Lucky Duck has been on a strong growth trajectory since it was launched by Vergonjeanne in 2016, expanding into the US two years later, France in 2019, Poland in 2020 and Italy in 2022.

The company now employs more than 60 people in addition to contractors, and had revenues of €50m last year, Vergonjeanne said in an interview this week with Board Games Insider.

Lucky Duck has found success with Kickstarters including Chronicles of Crime, a digital hybrid board game which raised almost $800,000, and its follow-up Millennium Series bundle which pulled in more than $1m.

The company picked up almost $2m for its Kingdom Rush: Rift in Time crowdfunding campaign in 2019, and has also made a name of itself as a publisher of games such as Flamecraft and localised European versions of big name games such as Dune Imperium, Too Many Bones and Cascadia.

The company’s use of digital elements in its games is no surprise given Vergonjeanne’s background running a pair of video game developers prior to creating Lucky Duck – and he told Board Games Insider the buyout would most likely see them building “Goliath Digital”.

Scott Morris, chief sales and marketing officer at Lucky Duck, told Board Games Insider, “I’ve been through a lot of personal acquisitions in my past in other companies – I worked for a tech company that went through 13 different acquisitions of software and hardware companies, and there’s generally two types of acquisitions.

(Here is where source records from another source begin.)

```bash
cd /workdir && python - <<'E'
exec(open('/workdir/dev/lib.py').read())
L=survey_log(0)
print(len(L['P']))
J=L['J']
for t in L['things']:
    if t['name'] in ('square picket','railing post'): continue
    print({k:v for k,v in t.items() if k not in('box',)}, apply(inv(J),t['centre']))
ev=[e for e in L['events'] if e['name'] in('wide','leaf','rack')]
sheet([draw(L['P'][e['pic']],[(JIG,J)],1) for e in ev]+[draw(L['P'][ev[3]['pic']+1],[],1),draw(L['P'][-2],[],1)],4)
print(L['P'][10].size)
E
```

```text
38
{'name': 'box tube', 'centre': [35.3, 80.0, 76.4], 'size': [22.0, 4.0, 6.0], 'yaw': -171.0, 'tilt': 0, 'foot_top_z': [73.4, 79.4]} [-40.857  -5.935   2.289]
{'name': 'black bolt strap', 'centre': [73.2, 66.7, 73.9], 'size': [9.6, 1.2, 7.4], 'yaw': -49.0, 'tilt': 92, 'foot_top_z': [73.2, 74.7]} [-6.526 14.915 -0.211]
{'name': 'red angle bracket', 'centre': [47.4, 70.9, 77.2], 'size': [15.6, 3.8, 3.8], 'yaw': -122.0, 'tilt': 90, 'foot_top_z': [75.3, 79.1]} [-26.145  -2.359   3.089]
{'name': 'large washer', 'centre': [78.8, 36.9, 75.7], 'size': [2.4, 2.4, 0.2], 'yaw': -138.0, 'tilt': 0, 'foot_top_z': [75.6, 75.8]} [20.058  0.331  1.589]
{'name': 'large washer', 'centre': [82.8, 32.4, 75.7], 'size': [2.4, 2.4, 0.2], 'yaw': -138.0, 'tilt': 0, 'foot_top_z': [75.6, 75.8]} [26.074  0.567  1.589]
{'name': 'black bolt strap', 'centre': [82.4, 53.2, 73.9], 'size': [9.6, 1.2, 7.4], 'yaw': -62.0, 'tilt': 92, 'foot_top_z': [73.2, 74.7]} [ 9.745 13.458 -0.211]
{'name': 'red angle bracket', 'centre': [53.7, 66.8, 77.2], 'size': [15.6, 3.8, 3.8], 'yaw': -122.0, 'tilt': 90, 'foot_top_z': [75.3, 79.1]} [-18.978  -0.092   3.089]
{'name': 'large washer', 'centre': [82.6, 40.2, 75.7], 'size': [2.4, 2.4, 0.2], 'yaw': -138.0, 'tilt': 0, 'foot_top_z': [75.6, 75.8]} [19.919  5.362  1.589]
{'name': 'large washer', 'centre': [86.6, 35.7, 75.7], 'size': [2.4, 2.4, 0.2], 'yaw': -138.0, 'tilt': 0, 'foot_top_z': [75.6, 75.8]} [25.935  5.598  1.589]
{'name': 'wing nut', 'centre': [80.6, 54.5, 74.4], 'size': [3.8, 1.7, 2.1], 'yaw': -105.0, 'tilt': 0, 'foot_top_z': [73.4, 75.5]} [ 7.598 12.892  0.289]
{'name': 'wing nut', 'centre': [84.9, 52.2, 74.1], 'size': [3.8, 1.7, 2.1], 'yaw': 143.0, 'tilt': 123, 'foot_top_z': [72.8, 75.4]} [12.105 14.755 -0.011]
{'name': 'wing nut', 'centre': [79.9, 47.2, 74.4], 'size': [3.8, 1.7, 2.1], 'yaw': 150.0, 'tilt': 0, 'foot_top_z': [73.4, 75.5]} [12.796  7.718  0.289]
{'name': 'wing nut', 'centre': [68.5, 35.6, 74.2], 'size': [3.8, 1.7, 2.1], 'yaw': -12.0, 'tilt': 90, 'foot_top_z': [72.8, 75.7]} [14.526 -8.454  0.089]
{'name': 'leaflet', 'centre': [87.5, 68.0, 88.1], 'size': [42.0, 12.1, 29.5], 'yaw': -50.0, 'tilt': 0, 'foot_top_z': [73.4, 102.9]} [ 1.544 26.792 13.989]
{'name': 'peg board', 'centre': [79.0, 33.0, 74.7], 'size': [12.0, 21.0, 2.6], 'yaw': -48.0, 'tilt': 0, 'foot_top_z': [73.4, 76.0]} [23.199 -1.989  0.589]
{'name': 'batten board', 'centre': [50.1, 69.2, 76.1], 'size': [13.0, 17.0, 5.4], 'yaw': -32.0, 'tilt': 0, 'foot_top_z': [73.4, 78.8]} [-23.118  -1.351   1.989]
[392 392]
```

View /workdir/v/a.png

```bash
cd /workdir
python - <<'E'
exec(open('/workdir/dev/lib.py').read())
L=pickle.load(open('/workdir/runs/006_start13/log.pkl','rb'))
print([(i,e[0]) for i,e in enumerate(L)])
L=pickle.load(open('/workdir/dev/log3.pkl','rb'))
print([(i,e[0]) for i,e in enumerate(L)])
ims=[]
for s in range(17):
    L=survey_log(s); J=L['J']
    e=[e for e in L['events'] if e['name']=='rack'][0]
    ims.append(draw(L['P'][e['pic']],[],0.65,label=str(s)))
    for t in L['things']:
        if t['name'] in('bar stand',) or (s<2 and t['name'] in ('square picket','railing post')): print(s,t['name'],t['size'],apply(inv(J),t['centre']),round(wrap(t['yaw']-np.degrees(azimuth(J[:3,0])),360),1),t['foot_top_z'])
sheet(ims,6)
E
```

“There’s one where you’re acquiring someone for their IP, which is generally a tougher one because it usually means loss of people and it usually means they’re just buying the actual intellectual property of a piece of software of an item or something like that.

“And then there’s an acquisition of people and of knowledge and capabilities, and that’s what this really is. When you look at Goliath as a company they have Goliath Games, which is the games that they’re known for from a family and kids perspective, they have a party games division, and they have a company called Pressman they bought a couple of years ago – traditional games, backgammon etc.”

“..but they haven’t been able to break into strategy games… it’s not the same thing, it’s not easy. The strategy board games market, the hobby retail market is very, very different.”

Vergonjeanne said in a press statement, “Goliath’s entrepreneurial spirit perfectly aligns with ours. This partnership empowers us to continue investing in cutting-edge strategy games while leveraging Goliath’s expansive global distribution network to reach an even broader audience of tabletop gamers.”

He added in a Facebook post, “A family owned toy-focused worldwide publisher, with who we found a deep complementary partnership, from our people’s skills to the type of products we have learn to find and publish.

“Not only is it the best possible next move for Lucky Duck Games, but on a more personal note this is a meaningful moment for me too. Looking forward to the many opportunities this new chapter will bring.”